Extrait du roman 2054, par Alexandre Delong, avec l’aimable autorisation des éditions XYZ. 

2054

Bon… nous y voilà, se dit Ethan en jaugeant avec angoisse l’atmosphère électrique de la  salle des marchés du CHUM.

En ce jour bien particulier, en effet, le Centre hospitalier universitaire de Montréal lui apparaissait tel un gigantesque condensateur, un  condensateur dont il ressentait la tension, inouïe, paroxystique, jusque sur son épiderme. Il aurait même juré, pour un peu, pouvoir distinguer de ses yeux l’incroyable quantité de charges électriques emmagasinée dans la pièce. La foudre ne tarderait plus à frapper, c’est certain. Quelques minutes, tout au plus, et les résultats des examens finaux   tomberaient.  Et dans l’instant, il le savait, tout s’emballerait. Dans le millième de seconde qui s’ensuivrait, ces résultats se répercuteraient sur la valeur des dizaines de milliers de titres cotés dans la section médecine du Marché de la Relève, en détermineraient la valeur de clôture, cours de référence sur la base duquel les transactions commenceraient sur-le-champ à se réaliser.

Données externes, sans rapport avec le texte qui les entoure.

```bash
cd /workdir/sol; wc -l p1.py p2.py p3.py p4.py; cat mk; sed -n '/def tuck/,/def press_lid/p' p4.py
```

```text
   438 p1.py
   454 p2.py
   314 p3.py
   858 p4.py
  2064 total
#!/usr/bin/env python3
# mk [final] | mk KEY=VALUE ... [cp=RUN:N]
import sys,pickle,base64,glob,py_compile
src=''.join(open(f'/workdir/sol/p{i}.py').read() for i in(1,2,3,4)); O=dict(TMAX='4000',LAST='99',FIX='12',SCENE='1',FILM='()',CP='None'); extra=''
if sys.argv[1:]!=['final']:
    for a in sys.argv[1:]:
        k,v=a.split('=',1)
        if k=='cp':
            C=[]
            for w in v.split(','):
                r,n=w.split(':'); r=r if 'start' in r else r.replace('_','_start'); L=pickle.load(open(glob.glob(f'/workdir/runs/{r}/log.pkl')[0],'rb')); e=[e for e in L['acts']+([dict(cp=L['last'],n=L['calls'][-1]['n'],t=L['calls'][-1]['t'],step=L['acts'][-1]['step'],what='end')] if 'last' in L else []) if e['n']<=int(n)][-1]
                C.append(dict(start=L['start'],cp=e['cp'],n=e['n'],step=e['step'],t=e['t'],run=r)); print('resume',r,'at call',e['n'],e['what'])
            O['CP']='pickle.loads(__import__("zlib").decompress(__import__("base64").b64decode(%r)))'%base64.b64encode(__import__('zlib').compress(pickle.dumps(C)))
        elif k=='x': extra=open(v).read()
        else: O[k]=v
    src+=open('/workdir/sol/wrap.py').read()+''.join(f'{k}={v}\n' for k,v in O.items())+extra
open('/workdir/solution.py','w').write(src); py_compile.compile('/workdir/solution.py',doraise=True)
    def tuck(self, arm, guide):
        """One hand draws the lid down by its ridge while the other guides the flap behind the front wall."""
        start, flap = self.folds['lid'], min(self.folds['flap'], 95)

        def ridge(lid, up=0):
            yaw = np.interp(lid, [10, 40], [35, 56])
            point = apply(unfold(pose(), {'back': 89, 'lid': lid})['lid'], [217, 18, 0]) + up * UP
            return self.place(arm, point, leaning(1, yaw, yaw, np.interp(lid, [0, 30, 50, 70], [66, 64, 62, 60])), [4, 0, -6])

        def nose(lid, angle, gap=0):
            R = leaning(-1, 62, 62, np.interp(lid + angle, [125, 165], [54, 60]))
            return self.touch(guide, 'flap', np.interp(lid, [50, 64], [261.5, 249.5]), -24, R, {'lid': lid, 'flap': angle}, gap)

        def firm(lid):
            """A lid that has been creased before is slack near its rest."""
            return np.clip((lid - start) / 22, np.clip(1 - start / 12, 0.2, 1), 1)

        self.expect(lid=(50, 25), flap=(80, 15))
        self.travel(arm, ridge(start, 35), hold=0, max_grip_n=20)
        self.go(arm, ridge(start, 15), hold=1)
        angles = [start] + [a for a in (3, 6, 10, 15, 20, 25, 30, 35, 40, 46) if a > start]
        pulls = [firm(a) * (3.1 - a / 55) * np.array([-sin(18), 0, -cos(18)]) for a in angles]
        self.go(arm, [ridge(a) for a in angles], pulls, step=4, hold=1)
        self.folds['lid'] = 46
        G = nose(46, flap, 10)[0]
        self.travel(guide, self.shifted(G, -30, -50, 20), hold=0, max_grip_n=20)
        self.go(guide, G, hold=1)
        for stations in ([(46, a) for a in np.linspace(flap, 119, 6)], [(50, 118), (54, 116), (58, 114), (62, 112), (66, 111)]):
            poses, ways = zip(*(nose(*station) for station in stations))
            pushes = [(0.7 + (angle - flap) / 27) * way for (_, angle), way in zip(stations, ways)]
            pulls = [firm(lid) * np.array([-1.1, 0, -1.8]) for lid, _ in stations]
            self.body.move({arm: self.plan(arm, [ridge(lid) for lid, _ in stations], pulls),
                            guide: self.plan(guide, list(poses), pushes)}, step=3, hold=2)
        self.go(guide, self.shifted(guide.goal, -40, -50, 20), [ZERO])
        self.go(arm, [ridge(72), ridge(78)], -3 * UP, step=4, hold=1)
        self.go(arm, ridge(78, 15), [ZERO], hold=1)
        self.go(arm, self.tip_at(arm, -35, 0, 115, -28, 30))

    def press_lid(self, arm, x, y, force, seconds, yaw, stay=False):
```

Ethan jeta un regard circulaire autour de lui. Les yeux rivés sur le mur écran, près d’une centaine de jeunes médecins résidents achevaient de se liquéfier. Le visage hagard et blême, l’estomac noué et la gorge serrée, les mains moites. Une peur indicible enfiévrait leur regard égaré, transpirait de leurs muscles transis, imprégnait l’air et les murs. Tous, religieusement, écoutaient la longue et monotone litanie de chiffres psalmodiée par Universal Media. Des chiffres obscurs pour les profanes et qui, pourtant, disaient tout d’eux. Tout ce qu’il fallait en savoir. Mieux que d’improbables rapports ou de hasardeuses études, ces sèches colonnes de caractères révélaient aux yeux de tous, à commencer par ceux d’investisseurs particulièrement perspicaces, l’exact potentiel qui se nichait en chacun. Transcrit dans les termes du Marché, ils exprimaient leur valeur intrinsèque.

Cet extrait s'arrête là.